Счастливые минуты доверия и признательности остались в прошлом. А в настоящем — злые, отталкивающие слова. Как она старалась помочь Ролану, с каким самоотверженным энтузиазмом, рискуя прослыть наивной идеалисткой, оправдывала все действия Рауля, спорила с герцогом. И вот итог — эти господа с цветущим видом расхаживают по кораблю, и совсем-то они не похожи на несчастненьких, которым нужна чья-то помощь, сочувствие, доброе слово. Но за все хорошее она получила суровый урок. Родной отец обозвал ее сегодня 'зареванной лахудрой' .
— Увы! Люди такие лицемеры! Я и не думал, что они такие…
— Я вас не понимаю, Анри! С чего вы взяли, что все кругом лицемеры?
Анри вздохнул.
— Вы помните, какой свинятник мы тут обнаружили? Бутылки, кожура, обглоданные кости…
— Ну, вы прямо как девчонка! Могло быть и хуже! — сказал Ролан.
— Куда же хуже? Хуже, по-моему, некуда! Мы с вами, Ролан, дворяне, убирали апельсиновые корки, все эти чудовищные объедки, потому что… я не мог видеть такую мерзость!
— Ну и что? — пожал плечами Ролан, — Вы полагаете, мы уронили свое достоинство?
— Я не о том. Вы помните, как красиво и поэтично начиналось наше плаванье?
— Как я могу помнить — я спал в сундуке. Вы о визите Шевретты?
— Могли ли мы тогда подумать, в какой хлев превратится палуба, усыпанная цветами? Если бы Шевретта увидела оставленный Пиратами свинюшник…
— При даме — свинюшник? О нет! Но здесь нет дам.
— Вот! — вскричал Анри, — Теперь я знаю, что мужчинам нельзя верить. Может, когда и были благородные рыцари, но все они остались в далеком прошлом. В Столетней войне и крестовых походах. А сейчас, предоставленные сами себе, эти ужасные люди…
— Глупо, — сказал Ролан, — Рыдать, словно настал конец света из-за пары обглоданных костей и апельсиновой кожуры.
— И еще, — сказал Анри, вытирая слезы, — Все мы, в сущности, пираты. И это уже не игра.
— С чего вы взяли?
— А разве нет?
— А разве да?
— Ну, подумайте, Ролан, ради чего Бофор велел поднять красный флаг на корме?
— Бить мусульман.
— Зачем их бить? Что вам лично, бретонцу, сделали мусульмане?
— А вы не знаете?

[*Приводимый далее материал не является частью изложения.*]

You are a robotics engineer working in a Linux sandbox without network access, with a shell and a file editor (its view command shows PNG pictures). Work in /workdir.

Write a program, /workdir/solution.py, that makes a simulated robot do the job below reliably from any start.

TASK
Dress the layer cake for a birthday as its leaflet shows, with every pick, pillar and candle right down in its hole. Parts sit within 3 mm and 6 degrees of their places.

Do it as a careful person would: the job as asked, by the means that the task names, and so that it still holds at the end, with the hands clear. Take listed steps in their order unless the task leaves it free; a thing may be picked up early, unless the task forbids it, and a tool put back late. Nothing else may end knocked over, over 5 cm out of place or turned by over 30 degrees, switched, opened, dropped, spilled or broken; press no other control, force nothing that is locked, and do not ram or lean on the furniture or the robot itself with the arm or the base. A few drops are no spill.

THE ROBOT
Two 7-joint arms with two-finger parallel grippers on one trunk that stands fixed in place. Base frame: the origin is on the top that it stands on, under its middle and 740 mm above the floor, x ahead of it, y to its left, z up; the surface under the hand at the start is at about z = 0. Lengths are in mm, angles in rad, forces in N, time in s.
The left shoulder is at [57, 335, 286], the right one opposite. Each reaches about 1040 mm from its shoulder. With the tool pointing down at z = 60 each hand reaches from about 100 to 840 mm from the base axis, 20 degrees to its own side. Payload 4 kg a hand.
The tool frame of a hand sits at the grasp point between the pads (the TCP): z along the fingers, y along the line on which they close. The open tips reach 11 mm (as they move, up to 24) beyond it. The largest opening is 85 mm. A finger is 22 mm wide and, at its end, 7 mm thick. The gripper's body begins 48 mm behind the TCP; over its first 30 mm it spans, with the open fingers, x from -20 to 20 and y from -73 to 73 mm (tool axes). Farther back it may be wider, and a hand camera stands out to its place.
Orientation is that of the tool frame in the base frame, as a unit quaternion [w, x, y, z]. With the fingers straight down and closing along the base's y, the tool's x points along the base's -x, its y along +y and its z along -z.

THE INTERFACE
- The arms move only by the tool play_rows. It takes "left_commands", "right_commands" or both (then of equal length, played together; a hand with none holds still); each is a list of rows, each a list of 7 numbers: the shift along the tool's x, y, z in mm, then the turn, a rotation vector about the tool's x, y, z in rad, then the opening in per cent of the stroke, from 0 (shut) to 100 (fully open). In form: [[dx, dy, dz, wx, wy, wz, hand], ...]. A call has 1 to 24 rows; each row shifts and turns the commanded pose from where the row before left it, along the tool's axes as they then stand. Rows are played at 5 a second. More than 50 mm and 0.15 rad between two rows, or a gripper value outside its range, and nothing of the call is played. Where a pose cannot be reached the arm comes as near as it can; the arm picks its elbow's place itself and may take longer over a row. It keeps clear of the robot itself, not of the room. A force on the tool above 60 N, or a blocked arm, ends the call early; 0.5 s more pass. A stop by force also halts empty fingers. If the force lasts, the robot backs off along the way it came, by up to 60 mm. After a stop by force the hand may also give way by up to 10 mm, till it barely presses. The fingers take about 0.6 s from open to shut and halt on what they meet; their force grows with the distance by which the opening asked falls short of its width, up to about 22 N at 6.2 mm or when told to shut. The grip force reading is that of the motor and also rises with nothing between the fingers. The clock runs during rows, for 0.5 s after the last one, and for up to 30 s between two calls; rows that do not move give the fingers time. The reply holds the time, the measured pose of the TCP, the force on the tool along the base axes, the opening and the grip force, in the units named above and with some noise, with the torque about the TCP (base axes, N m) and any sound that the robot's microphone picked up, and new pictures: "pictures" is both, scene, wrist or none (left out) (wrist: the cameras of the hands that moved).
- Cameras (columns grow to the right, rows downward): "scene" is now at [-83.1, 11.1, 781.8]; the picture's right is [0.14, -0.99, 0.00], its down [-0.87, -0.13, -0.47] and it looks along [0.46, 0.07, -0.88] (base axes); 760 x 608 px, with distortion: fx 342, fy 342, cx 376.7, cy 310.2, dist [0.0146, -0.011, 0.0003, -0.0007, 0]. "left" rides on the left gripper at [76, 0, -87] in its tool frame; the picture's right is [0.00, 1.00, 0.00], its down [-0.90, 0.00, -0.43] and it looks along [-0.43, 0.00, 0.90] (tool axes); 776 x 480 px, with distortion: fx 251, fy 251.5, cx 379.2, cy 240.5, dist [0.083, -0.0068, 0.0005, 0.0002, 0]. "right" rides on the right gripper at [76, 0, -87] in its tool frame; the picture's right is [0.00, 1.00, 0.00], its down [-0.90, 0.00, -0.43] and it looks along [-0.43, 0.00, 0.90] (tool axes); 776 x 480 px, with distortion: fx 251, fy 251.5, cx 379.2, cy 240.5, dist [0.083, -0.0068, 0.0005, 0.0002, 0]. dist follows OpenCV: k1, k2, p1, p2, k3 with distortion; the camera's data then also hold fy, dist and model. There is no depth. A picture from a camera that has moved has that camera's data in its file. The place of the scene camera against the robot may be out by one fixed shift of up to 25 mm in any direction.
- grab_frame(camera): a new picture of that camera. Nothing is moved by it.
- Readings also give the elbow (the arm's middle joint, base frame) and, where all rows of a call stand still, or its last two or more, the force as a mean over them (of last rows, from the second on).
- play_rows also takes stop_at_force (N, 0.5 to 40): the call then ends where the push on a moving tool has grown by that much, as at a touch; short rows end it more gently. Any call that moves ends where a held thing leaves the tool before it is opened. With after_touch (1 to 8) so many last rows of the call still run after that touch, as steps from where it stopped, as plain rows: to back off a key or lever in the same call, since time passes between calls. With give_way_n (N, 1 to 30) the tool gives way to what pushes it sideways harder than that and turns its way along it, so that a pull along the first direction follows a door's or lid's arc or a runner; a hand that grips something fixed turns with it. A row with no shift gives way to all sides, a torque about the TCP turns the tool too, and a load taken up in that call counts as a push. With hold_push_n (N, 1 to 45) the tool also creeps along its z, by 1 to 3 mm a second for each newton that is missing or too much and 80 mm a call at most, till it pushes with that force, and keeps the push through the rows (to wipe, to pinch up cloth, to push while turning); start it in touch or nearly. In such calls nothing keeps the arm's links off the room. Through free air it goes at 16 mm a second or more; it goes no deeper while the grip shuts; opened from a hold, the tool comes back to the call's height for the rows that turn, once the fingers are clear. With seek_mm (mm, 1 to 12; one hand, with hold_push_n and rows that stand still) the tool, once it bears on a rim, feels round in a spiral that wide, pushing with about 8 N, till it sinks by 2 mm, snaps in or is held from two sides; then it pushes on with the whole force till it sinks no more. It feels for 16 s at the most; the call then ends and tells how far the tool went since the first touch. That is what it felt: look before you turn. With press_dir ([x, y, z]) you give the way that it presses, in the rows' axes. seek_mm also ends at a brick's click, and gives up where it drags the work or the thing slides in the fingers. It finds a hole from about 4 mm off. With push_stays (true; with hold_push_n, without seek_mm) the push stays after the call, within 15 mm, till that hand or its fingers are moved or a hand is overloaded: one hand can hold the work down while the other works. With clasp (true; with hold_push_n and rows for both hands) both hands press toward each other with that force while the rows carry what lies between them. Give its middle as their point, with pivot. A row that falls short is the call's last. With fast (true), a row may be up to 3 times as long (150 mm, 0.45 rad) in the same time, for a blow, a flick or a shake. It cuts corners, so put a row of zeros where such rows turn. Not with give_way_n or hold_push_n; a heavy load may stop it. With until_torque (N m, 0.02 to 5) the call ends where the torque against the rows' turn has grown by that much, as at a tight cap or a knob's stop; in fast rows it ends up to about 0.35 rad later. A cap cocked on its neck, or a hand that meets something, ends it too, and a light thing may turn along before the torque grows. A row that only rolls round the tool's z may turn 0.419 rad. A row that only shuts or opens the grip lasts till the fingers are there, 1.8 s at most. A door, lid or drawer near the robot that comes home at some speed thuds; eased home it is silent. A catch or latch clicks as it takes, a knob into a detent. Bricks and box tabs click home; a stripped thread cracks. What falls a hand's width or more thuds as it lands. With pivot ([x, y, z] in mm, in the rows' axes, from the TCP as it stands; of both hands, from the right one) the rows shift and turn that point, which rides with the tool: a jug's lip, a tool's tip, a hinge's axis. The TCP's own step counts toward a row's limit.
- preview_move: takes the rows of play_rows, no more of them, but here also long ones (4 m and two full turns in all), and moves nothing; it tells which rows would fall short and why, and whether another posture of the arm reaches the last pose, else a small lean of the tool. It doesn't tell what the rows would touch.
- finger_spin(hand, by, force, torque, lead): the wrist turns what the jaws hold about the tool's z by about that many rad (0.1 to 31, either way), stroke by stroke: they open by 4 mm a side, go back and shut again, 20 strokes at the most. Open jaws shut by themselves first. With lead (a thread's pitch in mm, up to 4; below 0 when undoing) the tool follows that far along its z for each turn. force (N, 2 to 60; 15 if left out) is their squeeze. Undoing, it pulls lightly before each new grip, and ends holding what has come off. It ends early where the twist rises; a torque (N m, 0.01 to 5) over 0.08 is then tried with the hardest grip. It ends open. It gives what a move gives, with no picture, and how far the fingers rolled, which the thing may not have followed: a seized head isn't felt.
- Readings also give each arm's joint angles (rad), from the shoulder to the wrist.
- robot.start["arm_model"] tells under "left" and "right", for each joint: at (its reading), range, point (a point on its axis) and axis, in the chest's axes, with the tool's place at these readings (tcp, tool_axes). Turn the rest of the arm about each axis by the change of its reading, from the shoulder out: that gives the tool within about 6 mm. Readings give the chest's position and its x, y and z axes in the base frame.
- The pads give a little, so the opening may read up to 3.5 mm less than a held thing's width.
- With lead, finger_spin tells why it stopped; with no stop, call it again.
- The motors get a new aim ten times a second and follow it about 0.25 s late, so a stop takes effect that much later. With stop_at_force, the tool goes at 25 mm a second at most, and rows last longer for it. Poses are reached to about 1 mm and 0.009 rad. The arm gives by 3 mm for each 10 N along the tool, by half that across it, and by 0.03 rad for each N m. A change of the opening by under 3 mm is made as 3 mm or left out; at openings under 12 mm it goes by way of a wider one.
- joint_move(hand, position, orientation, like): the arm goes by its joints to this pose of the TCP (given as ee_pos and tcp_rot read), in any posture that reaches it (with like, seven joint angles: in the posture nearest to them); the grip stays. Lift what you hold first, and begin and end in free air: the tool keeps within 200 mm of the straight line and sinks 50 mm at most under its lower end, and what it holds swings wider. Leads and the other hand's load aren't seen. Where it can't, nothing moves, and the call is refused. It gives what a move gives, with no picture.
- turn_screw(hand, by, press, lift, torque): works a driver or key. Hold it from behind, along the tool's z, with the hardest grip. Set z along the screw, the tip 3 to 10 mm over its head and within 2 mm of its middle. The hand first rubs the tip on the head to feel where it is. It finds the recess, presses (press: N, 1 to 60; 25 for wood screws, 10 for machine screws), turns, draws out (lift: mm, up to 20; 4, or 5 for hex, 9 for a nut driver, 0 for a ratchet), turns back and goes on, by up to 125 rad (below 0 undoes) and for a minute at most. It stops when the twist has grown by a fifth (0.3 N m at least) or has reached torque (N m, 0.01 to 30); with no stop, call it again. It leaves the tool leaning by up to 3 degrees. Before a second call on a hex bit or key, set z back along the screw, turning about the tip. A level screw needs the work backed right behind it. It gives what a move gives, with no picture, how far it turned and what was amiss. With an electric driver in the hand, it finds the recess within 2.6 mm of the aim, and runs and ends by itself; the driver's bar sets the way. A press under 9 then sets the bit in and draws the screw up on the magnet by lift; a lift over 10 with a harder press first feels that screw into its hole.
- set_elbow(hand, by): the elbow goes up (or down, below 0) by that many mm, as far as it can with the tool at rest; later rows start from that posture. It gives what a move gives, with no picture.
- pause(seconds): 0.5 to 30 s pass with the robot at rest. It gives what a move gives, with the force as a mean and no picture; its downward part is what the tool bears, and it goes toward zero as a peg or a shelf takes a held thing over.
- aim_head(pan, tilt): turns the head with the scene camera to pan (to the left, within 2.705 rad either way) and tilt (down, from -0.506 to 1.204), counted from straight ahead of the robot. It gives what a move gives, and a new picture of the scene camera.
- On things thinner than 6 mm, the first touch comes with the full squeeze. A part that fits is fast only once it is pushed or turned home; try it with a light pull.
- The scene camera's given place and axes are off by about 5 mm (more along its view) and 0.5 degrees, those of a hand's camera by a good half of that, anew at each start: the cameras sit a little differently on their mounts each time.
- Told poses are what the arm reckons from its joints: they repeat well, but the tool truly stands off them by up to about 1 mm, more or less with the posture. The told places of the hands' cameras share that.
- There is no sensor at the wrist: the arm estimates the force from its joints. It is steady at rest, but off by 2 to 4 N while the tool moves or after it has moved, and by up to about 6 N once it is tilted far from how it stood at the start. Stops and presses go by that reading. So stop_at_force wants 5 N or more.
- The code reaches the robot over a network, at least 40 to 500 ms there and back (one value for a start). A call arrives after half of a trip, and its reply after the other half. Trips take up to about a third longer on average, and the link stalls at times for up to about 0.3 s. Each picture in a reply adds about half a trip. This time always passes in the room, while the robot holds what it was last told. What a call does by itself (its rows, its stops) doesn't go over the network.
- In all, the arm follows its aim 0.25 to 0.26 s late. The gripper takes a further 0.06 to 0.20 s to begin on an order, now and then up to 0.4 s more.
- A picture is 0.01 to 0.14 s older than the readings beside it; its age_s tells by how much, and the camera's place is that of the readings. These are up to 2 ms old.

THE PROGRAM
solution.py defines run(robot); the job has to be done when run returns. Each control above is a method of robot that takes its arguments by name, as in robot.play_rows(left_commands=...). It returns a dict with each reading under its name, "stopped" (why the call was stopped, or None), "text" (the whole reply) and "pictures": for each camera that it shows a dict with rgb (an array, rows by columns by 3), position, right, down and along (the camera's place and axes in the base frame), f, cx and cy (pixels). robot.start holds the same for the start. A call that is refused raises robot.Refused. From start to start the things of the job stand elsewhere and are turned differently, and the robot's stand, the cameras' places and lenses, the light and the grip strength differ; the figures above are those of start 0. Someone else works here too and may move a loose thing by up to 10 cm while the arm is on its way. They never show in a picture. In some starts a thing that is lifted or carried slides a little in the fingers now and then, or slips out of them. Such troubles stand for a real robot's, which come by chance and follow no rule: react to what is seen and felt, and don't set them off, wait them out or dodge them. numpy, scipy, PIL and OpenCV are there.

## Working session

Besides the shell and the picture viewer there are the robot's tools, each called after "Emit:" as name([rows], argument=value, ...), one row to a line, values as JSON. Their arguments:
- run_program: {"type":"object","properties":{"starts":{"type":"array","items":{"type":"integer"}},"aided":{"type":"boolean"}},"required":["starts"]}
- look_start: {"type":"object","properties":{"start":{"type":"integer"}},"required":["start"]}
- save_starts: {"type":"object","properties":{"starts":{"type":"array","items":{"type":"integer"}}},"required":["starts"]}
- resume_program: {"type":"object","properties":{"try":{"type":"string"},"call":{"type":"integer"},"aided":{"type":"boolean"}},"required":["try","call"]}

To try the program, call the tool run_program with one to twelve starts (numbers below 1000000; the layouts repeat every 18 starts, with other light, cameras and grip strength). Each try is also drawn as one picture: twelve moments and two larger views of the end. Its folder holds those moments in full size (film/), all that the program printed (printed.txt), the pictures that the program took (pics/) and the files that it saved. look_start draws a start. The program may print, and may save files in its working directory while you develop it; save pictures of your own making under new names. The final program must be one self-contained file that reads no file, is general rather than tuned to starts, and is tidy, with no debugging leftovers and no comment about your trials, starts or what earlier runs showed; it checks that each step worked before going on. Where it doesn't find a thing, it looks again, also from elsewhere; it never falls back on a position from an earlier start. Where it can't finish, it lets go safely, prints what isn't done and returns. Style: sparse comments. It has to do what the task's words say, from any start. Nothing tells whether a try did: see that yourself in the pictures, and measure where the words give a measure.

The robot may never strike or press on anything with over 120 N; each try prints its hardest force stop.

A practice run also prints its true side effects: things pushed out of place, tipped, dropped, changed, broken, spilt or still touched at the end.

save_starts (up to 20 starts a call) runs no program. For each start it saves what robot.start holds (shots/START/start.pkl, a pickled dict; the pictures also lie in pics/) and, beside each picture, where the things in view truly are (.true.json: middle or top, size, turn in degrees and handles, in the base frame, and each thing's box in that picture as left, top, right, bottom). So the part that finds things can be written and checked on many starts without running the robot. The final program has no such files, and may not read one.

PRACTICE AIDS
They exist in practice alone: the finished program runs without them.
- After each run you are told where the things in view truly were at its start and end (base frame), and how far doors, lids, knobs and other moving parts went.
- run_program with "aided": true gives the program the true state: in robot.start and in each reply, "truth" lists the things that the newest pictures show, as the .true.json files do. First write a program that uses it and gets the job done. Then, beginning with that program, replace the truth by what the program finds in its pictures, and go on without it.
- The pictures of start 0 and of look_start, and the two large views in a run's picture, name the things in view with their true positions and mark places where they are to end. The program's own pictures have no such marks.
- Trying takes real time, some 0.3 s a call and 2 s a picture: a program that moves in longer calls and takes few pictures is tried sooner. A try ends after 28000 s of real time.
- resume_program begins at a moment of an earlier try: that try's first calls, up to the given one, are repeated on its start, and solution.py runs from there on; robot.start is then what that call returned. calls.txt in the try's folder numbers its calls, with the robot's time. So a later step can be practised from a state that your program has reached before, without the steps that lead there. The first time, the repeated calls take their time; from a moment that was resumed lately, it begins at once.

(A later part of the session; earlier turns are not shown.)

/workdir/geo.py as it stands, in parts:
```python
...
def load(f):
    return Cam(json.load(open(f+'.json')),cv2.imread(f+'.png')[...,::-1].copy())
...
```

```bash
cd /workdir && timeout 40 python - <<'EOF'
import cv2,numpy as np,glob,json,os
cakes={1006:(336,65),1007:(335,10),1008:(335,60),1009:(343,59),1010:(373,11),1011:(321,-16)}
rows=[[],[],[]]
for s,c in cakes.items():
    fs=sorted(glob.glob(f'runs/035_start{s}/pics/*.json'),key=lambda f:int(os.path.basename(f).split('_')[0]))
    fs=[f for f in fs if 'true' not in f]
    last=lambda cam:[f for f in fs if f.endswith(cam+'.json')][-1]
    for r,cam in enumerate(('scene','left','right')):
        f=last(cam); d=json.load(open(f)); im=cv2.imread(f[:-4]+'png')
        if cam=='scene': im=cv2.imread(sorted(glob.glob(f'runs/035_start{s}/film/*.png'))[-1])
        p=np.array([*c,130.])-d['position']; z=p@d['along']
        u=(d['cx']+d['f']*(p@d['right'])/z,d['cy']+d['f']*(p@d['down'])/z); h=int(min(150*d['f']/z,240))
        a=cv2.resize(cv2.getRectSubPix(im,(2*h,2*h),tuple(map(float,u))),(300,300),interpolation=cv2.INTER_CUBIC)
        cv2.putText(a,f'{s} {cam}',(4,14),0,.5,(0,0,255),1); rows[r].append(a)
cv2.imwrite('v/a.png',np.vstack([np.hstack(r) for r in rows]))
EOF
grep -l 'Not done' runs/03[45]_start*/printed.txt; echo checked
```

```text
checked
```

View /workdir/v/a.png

Отобрать обратно все наши сокровища, которые они награбили. Мусульманские государства всегда грабежом промышляют, общеизвестный факт.
— Наши?!
— Ну… не только наши. Испанские. Английские.
— Вот у вора дубинку украл.
— Что за чушь! Надо же их проучить.
— А потом кому достанутся сокровища?
— Королю. Адмиралу.
— Вам не приходило в голову, что главное сокровище — люди? А что выиграют простые люди в этой войне? Матросы? Простые солдаты?
— Ну,… им тоже что-то достанется. Призовые деньги, так, кажется.
— Боюсь, что большинству достанется смерть.
— Всех не убьют. А кому-то повезет. Но, если думать об этом день и ночь, так и спятить недолго. Я стараюсь не думать, и вам то же советую. Лучше бы вы дома сидели.